2 [Gerson 1942/1983] Haverkorn van Rijsewijk 1899A, p. 191-192; Bredius 1919, p. 222. [Hearn/van Leeuwen 2022] In fact, De Wet II was active in Schotland in the years 1673-86 and 1687-90. It is not known where he stayed between 1686/87, but his wife took care of his business in Scotland at this time. He received his commissions from the royal family and the Scottish nobility for about 20 years. Jager 2016, p. 369-373; see also A. Jager’s lemma in Saur 1992-2022, vol. 116 (2022), p. 55. See also Van de Puttelaar 2021, vol. 1, p. 371-385.
3 [Hearn/van Leeuwen 2022] Hayward Pitman 1913, p. 68-69 (no image); listed as destroyed in the fire of 1941 (Borg 2005, p. 207). The sources differ in opinion about his death date: c. 1686 (Waterhouse 1988, p. 215, based on Buckeridge and Walpole); according to Weyerman he died in 1674 (Weyerman 1729-1769, vol. 4, p. 328); Thieme/Becker state he died in 1680 (Thieme/Becker 1907-1950, vol. 26 [1932], p. 380). According to Borg 2005, p. 138, note 39, however, he died in 1678.
4 [Hearn/van Leeuwen 2022] This interpretation of Terwesten’s timeline as described by Houbraken is derived from Von Wurzbach 1906-1910, vol.2, p. 704. According to the interpretation of the same text by Buijsen/Dumas et al. 1998, p. 243, he left Rome in 1677 and travelled in France and England before he arrived in The Hague in 1678, where he stayed until he left for Berlin in 1690.
5 [Gerson 1942/1983] Ozinga 1938, p. 88-96. The Boijmans Museum acquired in 1939 a drawing by Marot showing designs of the gardens of Hampton Court (signed and dated 1689; from sale Amsterdam (Mensing), 29 November – 1 December 1939, no. 706.[Hearn/van Leeuwen 2022] Jackson-Stops 1980, p. 244.
6 [Hearn/van Leeuwen 2022] Gerson derived this information from Walpole, who wrote (under Simon Verelst): ‘In 1680, Varelst, his brother Harman, Henny and Parmentiere, all painters, went to Paris, but stayed not long’ (Walpole et al. 1762/1876 [ed. Wornum], vol. 2, p. 115).
7 [Gerson 1942/1983] Hofstede de Groot 1893, p. 305; Van Zuiden 1912, p. 34.
8 [Gerson 1942/1983] Hofstede De Groot 1893B, p. 222.[Hearn/van Leeuwen 2022] In reality, Tideman executed 37 paintings for Hopetown House in Amsterdam in 1703/4. The decorations on the staircase Hofstede de Groot had seen before 1893 were sold or destroyed in the 1930s; 18 overdoors and overmantels have survived. On the commission: Skinner 1964.

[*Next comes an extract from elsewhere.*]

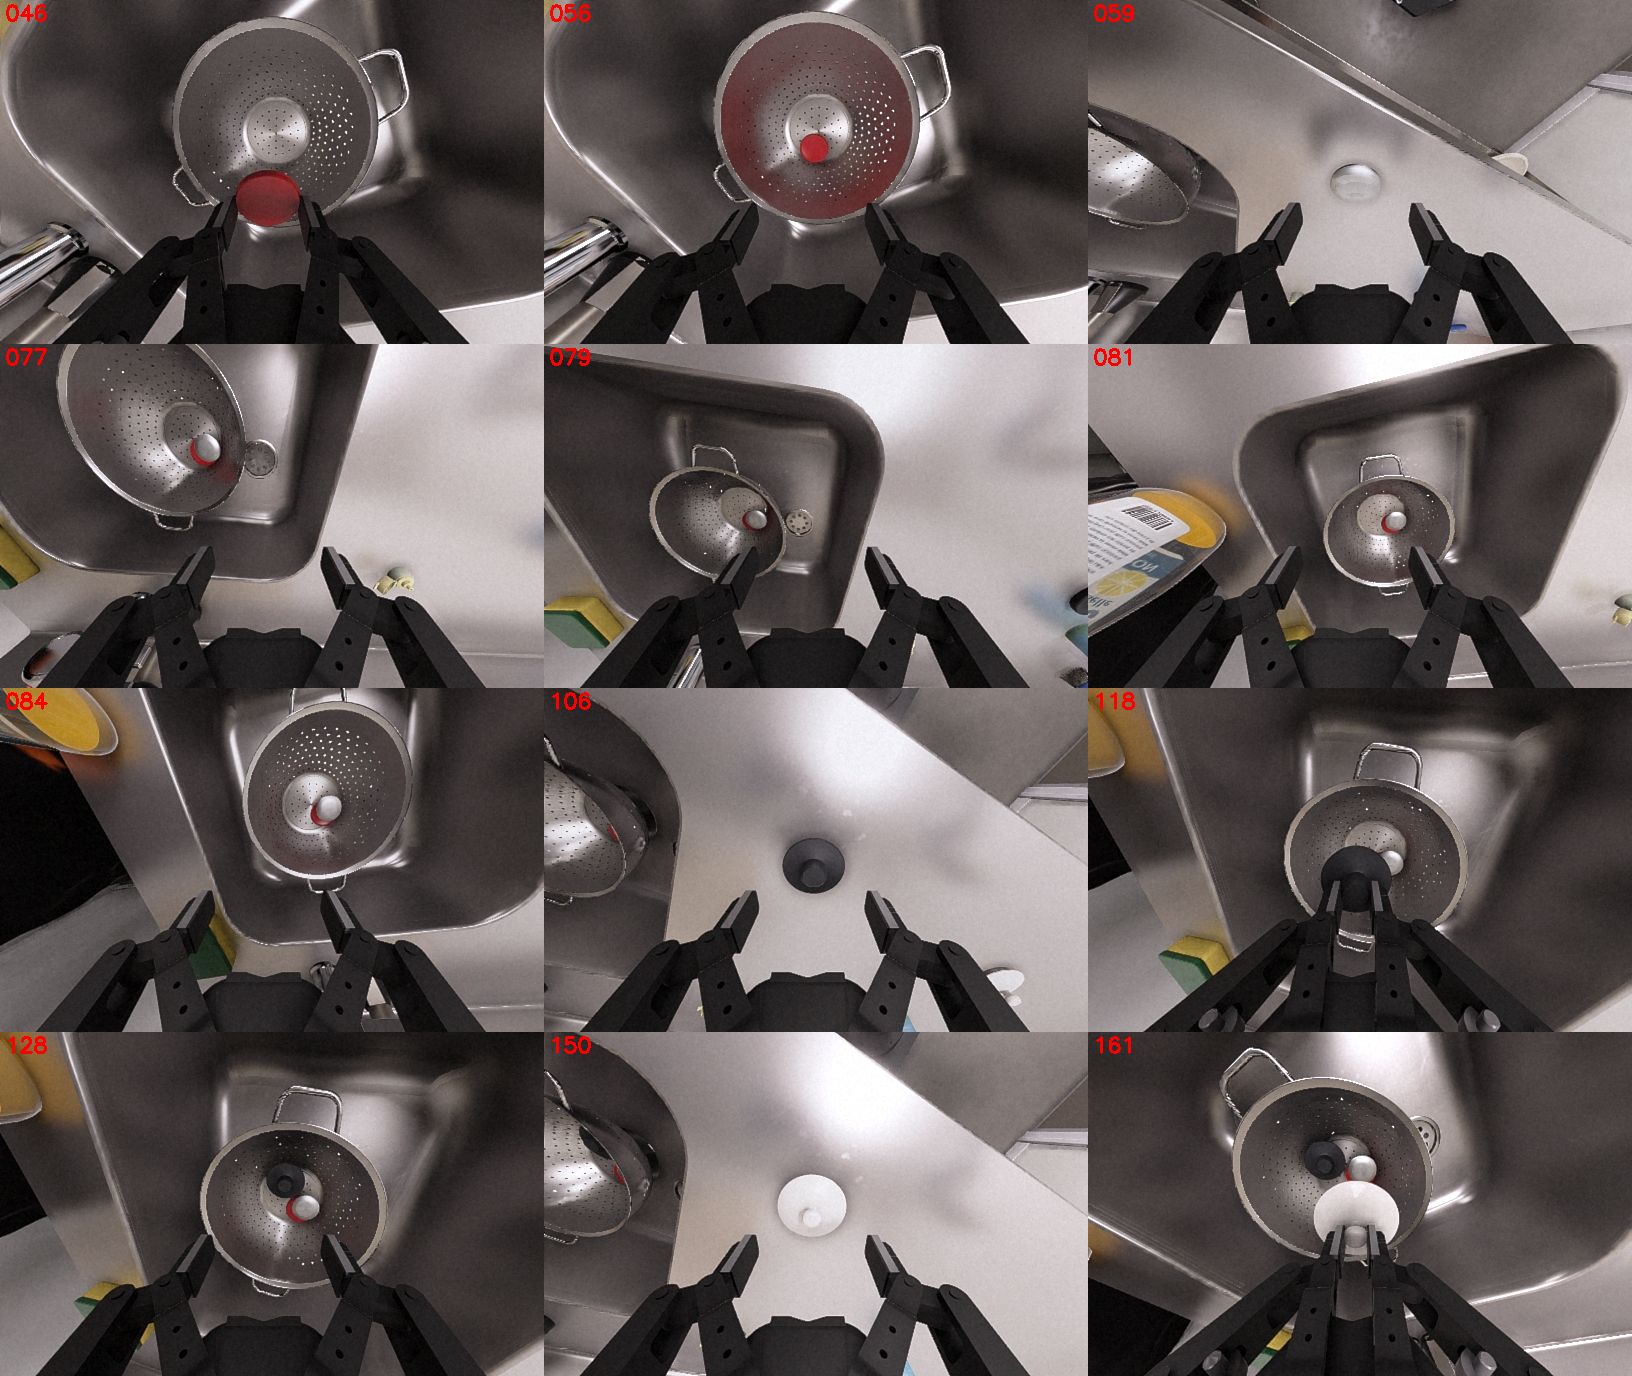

9 [Hearn/van Leeuwen 2022] Gerson derives this information from Weyerman, who provides an extensive and detailed description of a large ceiling painting van Pee made in Amsterdam on commission for a ‘Baron Beck’ in London. The painting contained a portrait of George in a golden frame, carried to heaven by three putti to Apollo, several personifications, an a representation of Baron Beck. Weyerman 1729-1769, vol. 4, p. 397- 400.